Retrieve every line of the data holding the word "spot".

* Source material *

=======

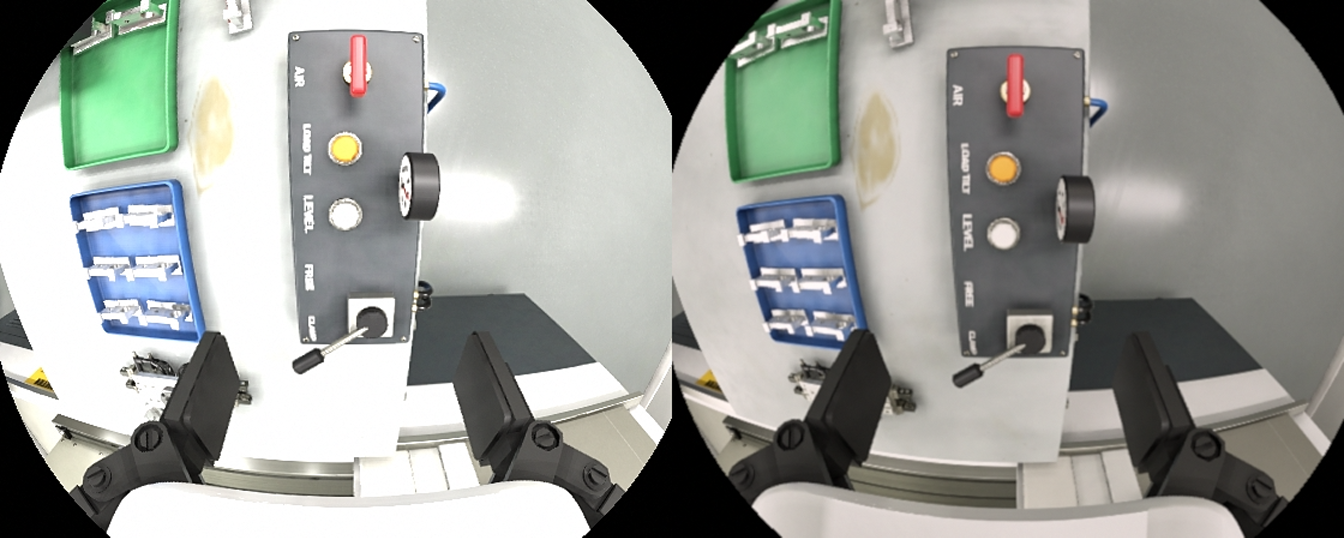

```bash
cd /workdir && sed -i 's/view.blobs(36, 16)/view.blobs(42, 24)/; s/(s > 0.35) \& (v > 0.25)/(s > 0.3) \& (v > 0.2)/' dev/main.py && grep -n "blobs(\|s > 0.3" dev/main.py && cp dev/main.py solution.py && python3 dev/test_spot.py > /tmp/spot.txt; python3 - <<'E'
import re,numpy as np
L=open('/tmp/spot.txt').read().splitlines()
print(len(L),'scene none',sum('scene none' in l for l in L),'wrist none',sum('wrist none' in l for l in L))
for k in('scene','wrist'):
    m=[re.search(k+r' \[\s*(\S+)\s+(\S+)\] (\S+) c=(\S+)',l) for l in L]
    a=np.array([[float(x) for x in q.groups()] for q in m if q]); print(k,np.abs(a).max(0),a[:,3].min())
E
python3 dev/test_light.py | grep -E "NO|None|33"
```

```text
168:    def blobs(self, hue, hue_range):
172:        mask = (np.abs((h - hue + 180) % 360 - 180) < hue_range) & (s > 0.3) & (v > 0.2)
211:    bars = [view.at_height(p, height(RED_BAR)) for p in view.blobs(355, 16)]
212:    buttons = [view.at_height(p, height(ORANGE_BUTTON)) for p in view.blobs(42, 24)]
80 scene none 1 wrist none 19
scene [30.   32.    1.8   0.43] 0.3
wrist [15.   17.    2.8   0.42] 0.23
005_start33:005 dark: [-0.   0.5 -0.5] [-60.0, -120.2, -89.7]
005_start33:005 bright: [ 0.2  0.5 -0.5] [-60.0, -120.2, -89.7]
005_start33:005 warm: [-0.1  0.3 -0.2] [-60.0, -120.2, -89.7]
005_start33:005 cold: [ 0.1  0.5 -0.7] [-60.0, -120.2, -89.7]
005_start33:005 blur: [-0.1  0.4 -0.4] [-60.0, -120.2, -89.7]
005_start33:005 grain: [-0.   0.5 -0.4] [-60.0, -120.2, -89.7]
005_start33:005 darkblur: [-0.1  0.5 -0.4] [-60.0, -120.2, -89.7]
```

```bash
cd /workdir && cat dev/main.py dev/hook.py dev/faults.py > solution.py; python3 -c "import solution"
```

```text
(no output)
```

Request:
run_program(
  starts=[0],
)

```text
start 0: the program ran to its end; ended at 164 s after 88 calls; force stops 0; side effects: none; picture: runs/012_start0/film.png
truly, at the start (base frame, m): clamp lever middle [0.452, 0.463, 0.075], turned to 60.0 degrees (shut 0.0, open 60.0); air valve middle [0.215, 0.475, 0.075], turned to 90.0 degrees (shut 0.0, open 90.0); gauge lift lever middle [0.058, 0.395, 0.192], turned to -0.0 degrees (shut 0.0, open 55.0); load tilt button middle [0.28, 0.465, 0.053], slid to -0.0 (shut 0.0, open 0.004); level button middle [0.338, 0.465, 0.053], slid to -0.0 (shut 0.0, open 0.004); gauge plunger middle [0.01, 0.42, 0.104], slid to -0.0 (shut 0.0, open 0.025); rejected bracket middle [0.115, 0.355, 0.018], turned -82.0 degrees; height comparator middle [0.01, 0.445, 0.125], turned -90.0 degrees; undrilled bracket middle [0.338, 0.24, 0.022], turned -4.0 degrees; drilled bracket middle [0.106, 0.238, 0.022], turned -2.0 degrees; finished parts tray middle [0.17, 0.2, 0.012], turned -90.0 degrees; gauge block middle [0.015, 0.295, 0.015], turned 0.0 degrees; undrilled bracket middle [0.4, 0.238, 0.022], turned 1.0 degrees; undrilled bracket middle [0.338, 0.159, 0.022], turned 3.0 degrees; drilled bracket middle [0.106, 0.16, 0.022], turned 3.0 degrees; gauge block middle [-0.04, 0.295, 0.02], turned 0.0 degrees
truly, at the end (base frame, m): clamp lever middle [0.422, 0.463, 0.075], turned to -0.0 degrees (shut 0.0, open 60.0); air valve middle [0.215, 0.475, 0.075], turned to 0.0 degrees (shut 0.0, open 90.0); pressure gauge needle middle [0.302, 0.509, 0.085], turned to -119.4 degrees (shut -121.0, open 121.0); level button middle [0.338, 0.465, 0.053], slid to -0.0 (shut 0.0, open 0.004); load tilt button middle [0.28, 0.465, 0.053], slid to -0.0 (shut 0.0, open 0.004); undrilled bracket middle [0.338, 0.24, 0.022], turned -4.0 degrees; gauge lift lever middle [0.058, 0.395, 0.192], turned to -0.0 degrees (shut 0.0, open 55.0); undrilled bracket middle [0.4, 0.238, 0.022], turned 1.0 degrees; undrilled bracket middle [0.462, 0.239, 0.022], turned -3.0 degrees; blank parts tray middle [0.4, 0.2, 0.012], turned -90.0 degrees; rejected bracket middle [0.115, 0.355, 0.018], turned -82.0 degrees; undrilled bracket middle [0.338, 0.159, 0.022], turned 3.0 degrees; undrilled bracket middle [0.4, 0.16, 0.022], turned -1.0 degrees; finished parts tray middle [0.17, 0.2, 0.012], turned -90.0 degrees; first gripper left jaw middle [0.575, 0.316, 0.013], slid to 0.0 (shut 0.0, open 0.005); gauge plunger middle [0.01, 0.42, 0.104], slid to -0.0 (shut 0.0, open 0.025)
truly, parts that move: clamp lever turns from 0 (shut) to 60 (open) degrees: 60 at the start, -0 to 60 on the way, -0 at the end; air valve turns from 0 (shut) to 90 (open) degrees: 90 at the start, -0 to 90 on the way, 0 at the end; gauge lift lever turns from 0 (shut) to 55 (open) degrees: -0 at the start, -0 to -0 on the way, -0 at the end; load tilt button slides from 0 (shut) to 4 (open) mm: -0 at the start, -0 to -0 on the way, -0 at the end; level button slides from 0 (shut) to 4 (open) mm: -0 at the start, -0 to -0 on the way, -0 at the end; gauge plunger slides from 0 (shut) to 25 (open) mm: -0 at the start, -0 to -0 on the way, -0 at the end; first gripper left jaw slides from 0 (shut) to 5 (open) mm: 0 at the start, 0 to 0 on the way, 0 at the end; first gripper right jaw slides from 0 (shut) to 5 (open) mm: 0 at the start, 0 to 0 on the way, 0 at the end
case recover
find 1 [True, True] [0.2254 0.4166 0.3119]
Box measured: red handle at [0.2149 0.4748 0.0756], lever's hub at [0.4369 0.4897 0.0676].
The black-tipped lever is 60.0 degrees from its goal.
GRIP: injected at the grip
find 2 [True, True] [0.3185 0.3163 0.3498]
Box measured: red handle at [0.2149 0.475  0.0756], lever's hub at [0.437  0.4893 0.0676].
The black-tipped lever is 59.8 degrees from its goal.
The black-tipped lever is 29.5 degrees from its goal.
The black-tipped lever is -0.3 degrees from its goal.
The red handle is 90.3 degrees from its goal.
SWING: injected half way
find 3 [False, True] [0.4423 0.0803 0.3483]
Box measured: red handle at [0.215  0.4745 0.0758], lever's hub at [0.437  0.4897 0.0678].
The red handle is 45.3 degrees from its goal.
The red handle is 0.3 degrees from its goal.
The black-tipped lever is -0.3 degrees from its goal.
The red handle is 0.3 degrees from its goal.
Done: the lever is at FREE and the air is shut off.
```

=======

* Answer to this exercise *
cd /workdir && sed -i 's/view.blobs(36, 16)/view.blobs(42, 24)/; s/(s > 0.35) \& (v > 0.25)/(s > 0.3) \& (v > 0.2)/' dev/main.py && grep -n "blobs(\|s > 0.3" dev/main.py && cp dev/main.py solution.py && python3 dev/test_spot.py > /tmp/spot.txt; python3 - <<'E'
L=open('/tmp/spot.txt').read().splitlines()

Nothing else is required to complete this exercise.